В совхозных мастерских, где теперь работал Ушликов, все относились к нему не то чтобы враждебно, но как-то подчеркнуто настороженно. Еще у всех на памяти была гибель Валерки Капустина, гибель, которую поставили в вину Ушликову, и теперь зорко присматривались к нему: а вдруг еще что-то такое, а может, и хуже прежнего, выкинет?! Да он и сам всегда был начеку — боялся всяческих подвохов, розыгрышей, проще сказать, провокаций: мало ли кому сдуру захочется в чем-то проверить его!
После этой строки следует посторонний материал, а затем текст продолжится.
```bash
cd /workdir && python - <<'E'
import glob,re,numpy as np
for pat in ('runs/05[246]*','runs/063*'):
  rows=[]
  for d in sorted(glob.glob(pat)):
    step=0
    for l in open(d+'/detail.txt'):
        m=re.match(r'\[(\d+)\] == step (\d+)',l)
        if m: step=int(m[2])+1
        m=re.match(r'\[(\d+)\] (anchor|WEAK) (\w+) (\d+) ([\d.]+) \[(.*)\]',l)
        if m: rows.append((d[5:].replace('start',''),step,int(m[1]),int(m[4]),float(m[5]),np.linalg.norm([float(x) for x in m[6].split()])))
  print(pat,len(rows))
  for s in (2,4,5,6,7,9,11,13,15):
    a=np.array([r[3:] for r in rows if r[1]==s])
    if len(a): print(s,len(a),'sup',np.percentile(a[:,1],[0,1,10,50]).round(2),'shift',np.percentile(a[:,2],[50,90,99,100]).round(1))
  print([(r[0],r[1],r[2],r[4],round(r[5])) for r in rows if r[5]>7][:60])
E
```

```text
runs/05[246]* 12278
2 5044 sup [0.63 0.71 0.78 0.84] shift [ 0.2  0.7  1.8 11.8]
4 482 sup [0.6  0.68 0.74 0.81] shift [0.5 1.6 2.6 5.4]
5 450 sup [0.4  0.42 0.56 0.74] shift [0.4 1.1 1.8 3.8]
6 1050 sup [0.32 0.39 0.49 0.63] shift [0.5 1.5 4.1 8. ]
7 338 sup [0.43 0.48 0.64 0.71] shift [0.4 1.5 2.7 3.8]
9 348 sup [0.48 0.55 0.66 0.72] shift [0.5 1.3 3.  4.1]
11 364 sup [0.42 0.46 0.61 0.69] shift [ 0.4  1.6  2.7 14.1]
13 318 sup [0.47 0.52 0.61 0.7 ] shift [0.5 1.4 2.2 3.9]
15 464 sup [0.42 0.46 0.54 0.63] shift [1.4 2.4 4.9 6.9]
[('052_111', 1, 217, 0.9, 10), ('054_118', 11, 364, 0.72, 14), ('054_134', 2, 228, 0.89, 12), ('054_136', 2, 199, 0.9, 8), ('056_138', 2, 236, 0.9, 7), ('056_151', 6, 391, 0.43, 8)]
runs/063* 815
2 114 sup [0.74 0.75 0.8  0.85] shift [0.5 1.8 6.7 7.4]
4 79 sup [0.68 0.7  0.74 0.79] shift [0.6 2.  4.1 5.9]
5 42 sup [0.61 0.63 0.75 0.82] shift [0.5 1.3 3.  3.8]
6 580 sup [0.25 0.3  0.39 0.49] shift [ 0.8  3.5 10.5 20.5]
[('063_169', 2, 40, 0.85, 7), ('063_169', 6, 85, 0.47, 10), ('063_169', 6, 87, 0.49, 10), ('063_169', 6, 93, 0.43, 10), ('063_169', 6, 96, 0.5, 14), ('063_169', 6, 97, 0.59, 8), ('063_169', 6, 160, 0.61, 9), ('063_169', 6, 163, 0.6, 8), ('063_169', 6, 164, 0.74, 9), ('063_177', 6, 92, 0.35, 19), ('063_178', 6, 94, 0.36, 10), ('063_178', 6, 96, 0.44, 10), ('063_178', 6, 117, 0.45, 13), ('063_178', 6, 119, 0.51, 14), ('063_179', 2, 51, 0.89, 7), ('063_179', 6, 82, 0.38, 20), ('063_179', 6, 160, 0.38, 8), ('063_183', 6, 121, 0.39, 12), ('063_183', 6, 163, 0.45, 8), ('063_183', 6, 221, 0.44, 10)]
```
И однажды он чуть не погорел на этом…
Был хмурый, вьюжный день. В мастерских носились крылатые сквозняки. Ремонтники все чаще собирались в токарном закутке, именуемом цехом, — здесь все-таки было немного уютнее, сходились вроде бы только на очередной перекур, но засиживались подолгу, а с обеда вообще вернулись на работу только трое. Один, низенький, полненький и шустренький мужичок, с порога подкатился к Ушликову и по-свойски заглянул в глаза:
— Кореш, у тя стопарик далеко?
— Дома.
— Ха! У меня дома — жена!
— Чего же не идешь к ней?
Мужичок, которого можно было бы назвать колобком, будь он побрит, уставился на Ушликова, как на медаль неизвестного ему достоинства, насмешливо хмыкнул:
— Тебе еще в одной больнице надо бы полежать — в дурдоме.
Первым порывом Ушликова было смазать мужичка по заросшей морде, а потом уж подумать, но он сдержался и отвернулся к станку, чтобы продолжить работу.
Но по-настоящему взяться за дело ему не удалось: сзади загремел инструментальный столик, очищаемый от железок грубой нетерпеливой рукой. Когда туда подошел Ушликов, столик был уже очищен и на нем светло красовалась бутылка водки. Колобок ухмыльнулся, в общем-то вполне гостеприимно:
— Что, без стопарика к банке мажешься?
Собутыльники, настроенные на близкое веселье, охотно заржали, тоже вполне приветливо.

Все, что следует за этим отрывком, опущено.